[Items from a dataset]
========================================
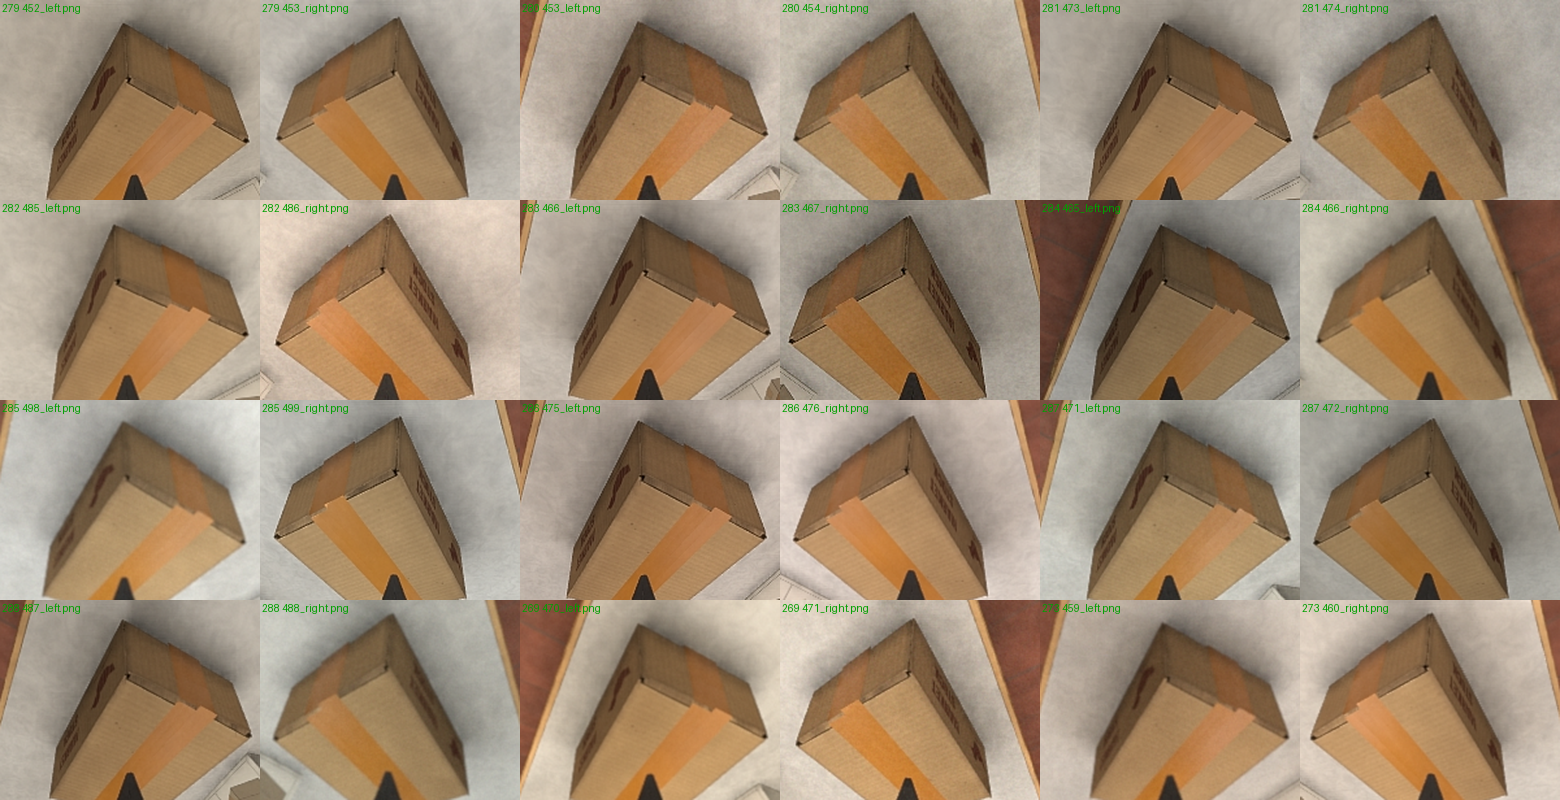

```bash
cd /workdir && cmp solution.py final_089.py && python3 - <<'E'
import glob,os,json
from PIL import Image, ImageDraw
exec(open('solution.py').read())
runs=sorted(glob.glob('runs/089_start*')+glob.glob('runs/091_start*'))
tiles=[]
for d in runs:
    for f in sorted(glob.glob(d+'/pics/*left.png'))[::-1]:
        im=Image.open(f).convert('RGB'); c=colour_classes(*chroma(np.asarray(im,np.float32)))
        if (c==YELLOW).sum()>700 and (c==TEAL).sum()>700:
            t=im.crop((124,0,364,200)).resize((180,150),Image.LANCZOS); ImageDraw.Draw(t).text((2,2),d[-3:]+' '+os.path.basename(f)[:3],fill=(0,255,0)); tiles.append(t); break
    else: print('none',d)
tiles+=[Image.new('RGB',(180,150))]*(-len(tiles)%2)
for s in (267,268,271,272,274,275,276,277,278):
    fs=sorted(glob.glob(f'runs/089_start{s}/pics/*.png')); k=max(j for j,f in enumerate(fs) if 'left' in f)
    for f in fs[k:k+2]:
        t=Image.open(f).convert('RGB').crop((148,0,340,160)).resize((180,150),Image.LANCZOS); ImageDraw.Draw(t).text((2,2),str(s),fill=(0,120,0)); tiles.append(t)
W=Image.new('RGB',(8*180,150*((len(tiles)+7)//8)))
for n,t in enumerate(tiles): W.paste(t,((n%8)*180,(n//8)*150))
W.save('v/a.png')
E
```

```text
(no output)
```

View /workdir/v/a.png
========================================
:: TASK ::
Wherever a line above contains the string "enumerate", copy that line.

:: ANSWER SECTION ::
    fs=sorted(glob.glob(f'runs/089_start{s}/pics/*.png')); k=max(j for j,f in enumerate(fs) if 'left' in f)
for n,t in enumerate(tiles): W.paste(t,((n%8)*180,(n//8)*150))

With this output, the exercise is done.